Anardana Gosht (Lamb Curry with Pomegranate)
Anardana Gosht (Lamb Curry with Pomegranate) is a traditional Indian recipe for a classic curry of lamb in a tomato, chilli and pomegranate base that makes an excellent lucky dish for New Year's day. The full recipe is presented here and I hope you enjoy this classic Indian version of: Lamb Curry with Pomegranate (Anardana Gosht).
prep time
20 minutes
cook time
100 minutes
Total Time:
120 minutes
Serves:
4
Rating:
Tags : CurrySpice RecipesLamb RecipesIndian Recipes
This recipe is flavoured with pomegranate molasses and is finished with a sprinkling of pomegranate seeds. An excellent dish to foster fertility and long life for New Year. It’s also served with a beetroot and pomegranate raita.
Ingredients:
500g diced lamb leg
1 tbsp malt vinegar
extra-virgin rapeseed oil
2 tsp finely-grated ginger
2 tsp finely-grated garlic
3 red onions, finely diced
2 plum tomatoes, diced
4 green chillies, finely chopped
1 tbsp pomegranate molasses
200g basmati rice
2 tsp butter
a handful coriander, chopped to serve
4 tbsp pomegranate seeds, to garnish
For the Spice Mix:
1 tsp ground turmeric
5cm (2 in) piece of cinnamon stick
2 star anise
1 tsp coriander seeds
1 tsp cumin seeds
1 tsp anardana (dried and ground pomegranate seeds)
2 tsp desiccated coconut
For the Beetroot and Pomegranate Raita:
100g natural yoghurt
¼ small beetroot, peeled and grated
40g (about ½ a pomegranate) pomegranate seeds
Method:
Toss the diced lamb with the malt vinegar in a bowl and set aside. Tip all the spices for the spice mix into a spice (or coffee) grinder and whizz (or pound in a mortar with a pestle) to a fine powder.

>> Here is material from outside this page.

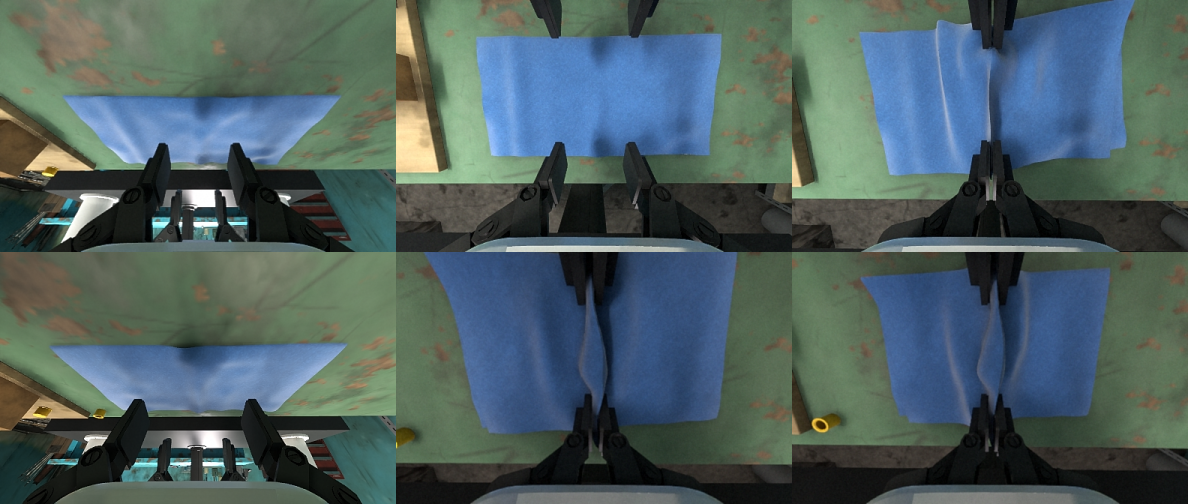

Heat 2 tbsp rapeseed oil in a large pan and cook the ginger and garlic until light brown. Add the onions and cook, stirring, until dark brown. Turn the heat down a little if they start to catch. Add the tomatoes and green chillies, mix well and cook for another 4-5 minutes. Add the spice mix and cook for another few minutes. Add the pomegranate molasses and simmer over low heat.
Heat a non-stick frying pan over medium heat and add the lamb. Brown the meat on all sides, then tip the meat into the onion pan and mix well. Add 600ml water from the kettle and stir. Let it come back to a simmer, then cover the pan with a lid and cook on a medium heat for 60 minutes, or until tender, stirring occasionally.
Meanwhile, soak the basmati rice for 30 minutes in cold water, then drain well. Add the butter to a pan along with the rice and fry for a couple of minutes. Add 300ml of boiling water, mix well and cover with a lid. After about 5-7 minutes, when all the water has been absorbed, remove the pan from heat. Cover the pan with a clean tea towel then put the lid back on. Rest for 5 minutes before serving.
Mix all the raita ingredients together with ½ tsp salt and serve topped with a few pomegranate seeds.
Serve the lamb curry with the rice, raita, a sprinkling of chopped coriander and a sprinkling of pomegranate seeds.